Ayat ini dengan jelas menunjukkan akan hal itu. Oleh karena itu Ibnu Abbas radhiallahu anhuma berpendapat bahwa semua perpisahan dengan ada penggantinya dinamakan khulu, bukan talak, meskipun terlaksana dengan ucapan cerai/talak. Ini adalah pendapat yang paling kuat. As-Syarhul Mumti, (12/467-470).
Beliah (Syekh Utsaimin rahimahullah) juga mengatakan, “Semua lafadz yang menunjukkan perceraian disertai imbalan sebagai pengganti, maka dia adalah khulu, meskipun diucapkan dengan lafaz perceraian. Seperti mengucapkan, "Aku ceraikan istriku dengan mengganti uang seribu reyal. Maka kita katakan, "Ini adalah khulu."
Hal ini diriwayatkan dari Abdullah bin Abbas radhiallahu anhuma, bahwa semua bentuk perpisahan suami isteri disertai adanya pengganti (dari pihak isteri) itu bukan perceraian."
Abdullah bin Imam Ahmad mengatakan, “Dahulu ayahku berpendapat dalam khulu apa yang menjadi pendapat Abdullah bin Abbas radhiallahu anhuma, maksudnya adalah bahwa itu adalah fasakh dengan kata apapun dan tidak terhitung sebagai talak.
Dampak dari permasalahan ini ada masalah penting. Kalau ada seseorang menceraikan istrinya dua kali di waktu yang berbeda. Kemudian setelah itu terjadi khulu dengan kata cerai, maka menurut pendapat yang mengatakan bahwa khulu dapat terjadi dengan kata ceraian dianggap sebagai perceraian/talak, maka wanita itu telah lepas darinya (suaminya) dan tidak dihalalkan lagi baginya kecuali dia telah menikah dengan suami lainnya. Sementara menurut pendapat yang mengatakan bahwa khulu itu fasakh meskipun dengan kata cerai, maka dia dihalalkan dengan akad baru meskipun masih dalam iddah. Ini merupakan pendapat terkuat.

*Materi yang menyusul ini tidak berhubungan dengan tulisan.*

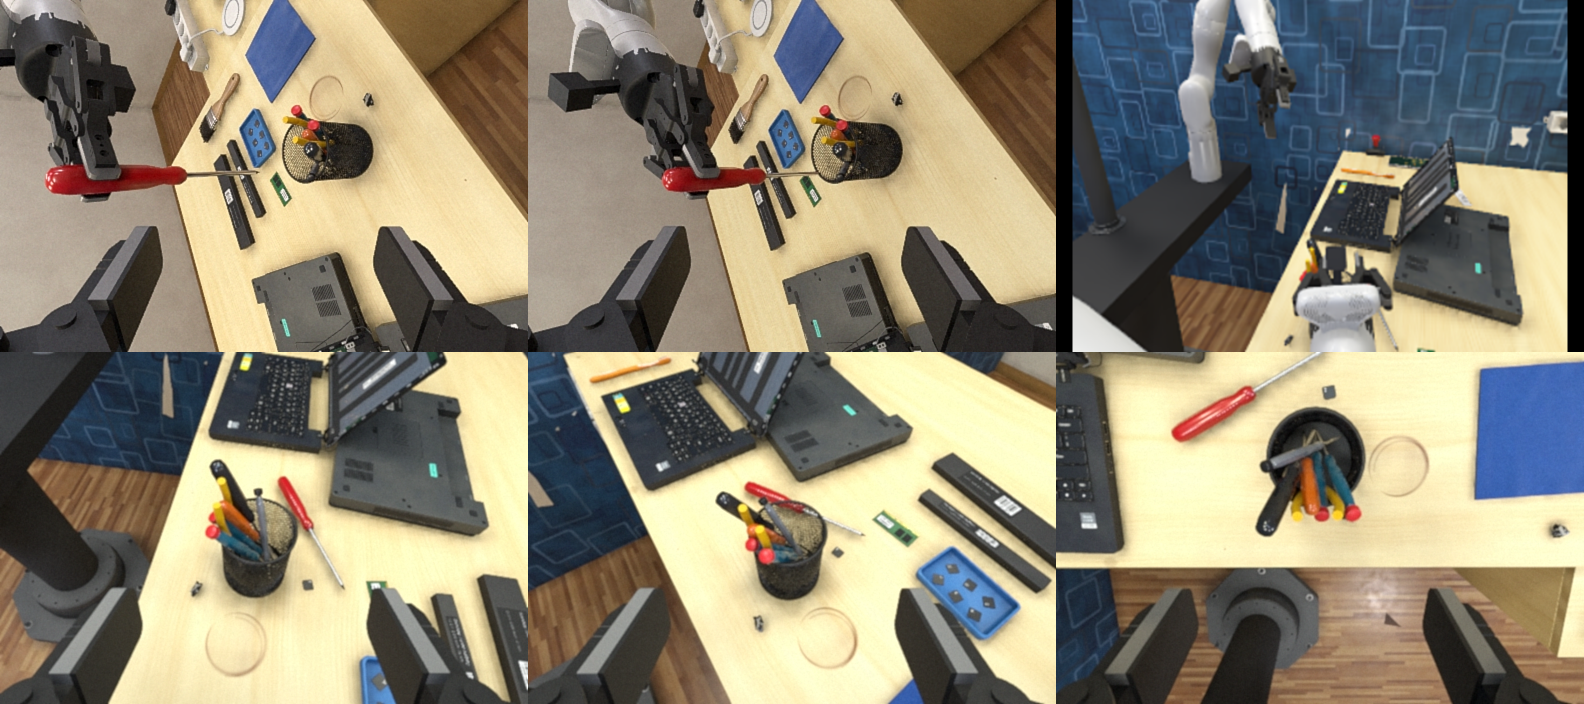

Meskipun begitu kita nasehati orang yang hendak khulu agar tidak mengucapkannya dengan kata cerai terhadap istrinya dengan pengganti sejumlah segini dan segini. Hendaknya dia mengatakan, “Dia khulu istrinya dengan pengganti sebesar segini dan segini. Karena kebanyakan hakim (qodhi) di negeri kami dan saya kira juga terjadi pada di tempat lain, mereka berpendapat bahwa khulu apabila terjadi dengan kata cerai maka menjadi cerai. Hal ini menjadi berat bagi seorang wanita, kalau itu termasuk perceraian terakhir, maka dia harus berpisah dari suaminya (talak tiga). Tapi jika tidak diangap perceraian terakhir, maka khulu tersebut tidak dihitung sebagai bilangan talak (tidak talak tiga)." As-Syarhul-Mumti’, (12/).
Kesimpulannya, jika anda ingin rujuk (kembali) ke suami anda, maka harus dengan akad baru dan khulu yang terjadi tidak dihitung sebagai talak dua.